Des retranscriptions de conversations téléphoniques datant de 2017 mettent en évidence que des migrants sont morts noyés en raison d’un défaut de réponse des garde-côtes libyens, qui bénéficient pourtant d’importantes aides européennes pour cette mission.
C’est un fichier colossal de près de 30 000 pages, qui est en possession du parquet de Trapani, en Sicile. Il vient d’être analysé par le journal britannique The Guardian, le quotidien romain Domani et la chaîne italienne RaiNews. Son contenu montre la passivité des gardes-côtes libyens pour secourir les migrants échoués en Méditerranée, avec des conséquences tragiques pour les naufragés.
«Peut-être que nous pourrons y être demain ».
Parmi les échanges qui ont provoqué l’indignation, une conversation datant du vendredi 16 juin 2017 à 8 h 18 : les gardes-côtes italiens parviennent enfin à joindre leurs confrères libyens, alors qu’une dizaine de canots sont en détresse en grande partie dans les eaux libyennes. « C’est un jour de congé. C’est un jour férié ici. Mais je peux essayer d’aider », répond le responsable, « peut-être que nous pourrons y être demain ». Dans le week-end, selon les données compilées par l’Organisation mondiale des migrations (Oim), 126 personnes sont mortes moyées. Même schéma un peu avant dans l’année, entre le 22 et le 27 mars 2017. En dépit de leurs nombreux appels, le naufrage s’est soldé le 29 mars par 146 morts, selon le Haut-Commissariat pour les réfugiés (Hcr), dont des enfants et des femmes enceintes. Le 24 mai, plus de 50 appels sans réponse. Un militaire finit par dire : « Je ne parle pas anglais. » Plus tard, on apprendra que 33 migrants dont sept enfants sont morts. À l’époque des faits pourtant, et ce dès février 2017, les gardes-côtes libyens bénéficiaient déjà d’importantes aides européennes (formation, mise à disposition de navires patrouilleurs) pour intercepter les candidats à la traversée. En 2018, un rapport de l’opération militaire de surveillance maritime Sophia, dévoilé par The Guardian, reconnaît que les signalements des gardes-côtes libyens « ne répondent toujours pas aux normes acceptables ». Selon le document, « le manque de retour de la salle d’opération conjointe continue à poser problème » en raison de moyens de télécommunications limités et de compétences linguistiques insuffisantes en anglais.

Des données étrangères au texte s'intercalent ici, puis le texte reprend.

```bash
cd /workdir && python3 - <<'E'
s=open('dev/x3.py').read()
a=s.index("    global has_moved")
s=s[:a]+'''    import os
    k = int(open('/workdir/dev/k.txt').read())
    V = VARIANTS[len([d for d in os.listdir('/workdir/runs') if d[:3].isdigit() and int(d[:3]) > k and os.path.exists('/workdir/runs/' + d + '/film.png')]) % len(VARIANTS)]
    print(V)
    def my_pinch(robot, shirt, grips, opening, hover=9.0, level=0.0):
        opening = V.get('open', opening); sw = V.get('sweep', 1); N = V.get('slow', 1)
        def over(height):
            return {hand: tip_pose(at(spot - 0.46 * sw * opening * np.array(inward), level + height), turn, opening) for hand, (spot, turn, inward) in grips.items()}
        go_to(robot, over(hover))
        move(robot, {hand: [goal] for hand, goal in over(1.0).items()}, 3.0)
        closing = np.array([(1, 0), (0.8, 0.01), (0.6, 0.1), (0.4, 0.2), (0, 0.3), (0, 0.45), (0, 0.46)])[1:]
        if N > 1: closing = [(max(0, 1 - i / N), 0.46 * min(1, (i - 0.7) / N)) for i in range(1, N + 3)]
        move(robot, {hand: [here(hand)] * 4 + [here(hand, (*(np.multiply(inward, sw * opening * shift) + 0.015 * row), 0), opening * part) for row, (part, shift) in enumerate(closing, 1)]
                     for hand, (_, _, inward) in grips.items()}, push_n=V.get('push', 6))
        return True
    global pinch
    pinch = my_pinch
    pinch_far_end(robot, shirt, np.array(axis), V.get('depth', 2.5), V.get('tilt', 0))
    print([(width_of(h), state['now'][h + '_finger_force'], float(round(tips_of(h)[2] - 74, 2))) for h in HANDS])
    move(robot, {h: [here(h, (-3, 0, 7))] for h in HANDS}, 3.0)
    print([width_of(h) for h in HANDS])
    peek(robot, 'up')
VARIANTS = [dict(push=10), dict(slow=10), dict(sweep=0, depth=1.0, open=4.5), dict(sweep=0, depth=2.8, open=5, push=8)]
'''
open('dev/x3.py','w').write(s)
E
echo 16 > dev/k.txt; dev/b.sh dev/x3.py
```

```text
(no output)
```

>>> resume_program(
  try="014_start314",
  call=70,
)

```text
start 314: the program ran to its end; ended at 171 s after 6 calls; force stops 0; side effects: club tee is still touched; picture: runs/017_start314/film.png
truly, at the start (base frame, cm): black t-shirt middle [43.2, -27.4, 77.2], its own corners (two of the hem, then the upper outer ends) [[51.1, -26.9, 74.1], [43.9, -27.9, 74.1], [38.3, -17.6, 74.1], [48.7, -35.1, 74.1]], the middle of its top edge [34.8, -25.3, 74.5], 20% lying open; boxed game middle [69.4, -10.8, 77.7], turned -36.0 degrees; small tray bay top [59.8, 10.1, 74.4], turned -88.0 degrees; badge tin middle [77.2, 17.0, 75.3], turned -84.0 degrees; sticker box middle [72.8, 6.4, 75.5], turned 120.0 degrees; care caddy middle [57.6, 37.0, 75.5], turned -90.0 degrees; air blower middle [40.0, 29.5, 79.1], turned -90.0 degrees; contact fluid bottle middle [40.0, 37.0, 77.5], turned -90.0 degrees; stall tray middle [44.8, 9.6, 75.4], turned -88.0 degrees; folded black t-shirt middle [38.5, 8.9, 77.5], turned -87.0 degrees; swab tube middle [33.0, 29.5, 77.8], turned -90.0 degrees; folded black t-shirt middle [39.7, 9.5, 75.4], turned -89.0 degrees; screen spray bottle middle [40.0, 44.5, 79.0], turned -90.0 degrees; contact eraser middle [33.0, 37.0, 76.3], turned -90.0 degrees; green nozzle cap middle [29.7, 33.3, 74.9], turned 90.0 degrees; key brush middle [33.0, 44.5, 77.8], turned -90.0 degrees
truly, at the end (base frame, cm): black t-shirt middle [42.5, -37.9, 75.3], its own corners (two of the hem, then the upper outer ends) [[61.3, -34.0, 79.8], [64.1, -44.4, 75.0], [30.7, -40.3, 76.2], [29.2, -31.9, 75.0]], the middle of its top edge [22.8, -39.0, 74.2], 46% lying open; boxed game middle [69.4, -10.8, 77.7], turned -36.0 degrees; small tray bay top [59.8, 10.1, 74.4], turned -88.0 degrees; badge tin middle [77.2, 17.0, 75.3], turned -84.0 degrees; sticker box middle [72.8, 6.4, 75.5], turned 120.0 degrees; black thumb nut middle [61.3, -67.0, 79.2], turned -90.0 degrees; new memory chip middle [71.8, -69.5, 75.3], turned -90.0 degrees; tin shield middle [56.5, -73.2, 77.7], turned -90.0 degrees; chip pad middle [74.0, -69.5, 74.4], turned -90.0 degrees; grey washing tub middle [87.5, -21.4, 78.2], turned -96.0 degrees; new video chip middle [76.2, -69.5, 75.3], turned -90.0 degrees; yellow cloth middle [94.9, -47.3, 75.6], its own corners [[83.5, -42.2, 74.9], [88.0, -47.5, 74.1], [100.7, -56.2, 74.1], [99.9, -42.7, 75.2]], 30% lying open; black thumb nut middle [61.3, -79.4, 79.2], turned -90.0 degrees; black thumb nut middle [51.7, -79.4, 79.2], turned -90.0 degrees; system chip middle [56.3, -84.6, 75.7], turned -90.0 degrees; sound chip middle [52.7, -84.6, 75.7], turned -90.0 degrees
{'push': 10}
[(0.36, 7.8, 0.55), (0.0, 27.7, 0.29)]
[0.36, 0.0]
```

Enquête aux multiples ramifications.
Ces mises en cause ne constituent qu’un élément d’une enquête bien plus large des procureurs de Trapani sur douze opérations de sauvetage réalisées au cours de l’année 2017. D’autres accusations pèsent cette fois sur les ONG de sauvetage en mer, mises en cause par les procureurs de Trapani pour collusion avec les passeurs.
Dans une des vidéos provenant des perquisitions, on verrait les membres du navire Vos Hestia échanger avec trois passeurs, leur annonçant l’arrivée imminente d’un bateau avec plus de 500 migrants à son bord. Des échanges de messages entre passeurs et ONG comprendraient des coordonnées GPS des bateaux de migrants.
Les associations dénoncent de leur côté un harcèlement judiciaire visant à entraver leur mission de sauvetage en mer. Dans cette affaire aux multiples ramifications, aucun acteur n’est épargné par les accusations. Les procureurs de Trapani eux-mêmes sont mis en cause pour atteinte au droit de la presse, si bien que la ministre de la justice, Marta Cartabia, a décidé d’envoyer mardi 6 avril ses propres inspecteurs pour établir la vérité.
Les magistrats, selon le quotidien Domani, auraient en effet écouté secrètement au moins 15 journalistes en charge des migrations en Méditerranée centrale, ce que le président de l’ordre des journalistes, Carlo Verna, dénonce comme « une violation flagrante du secret professionnel ».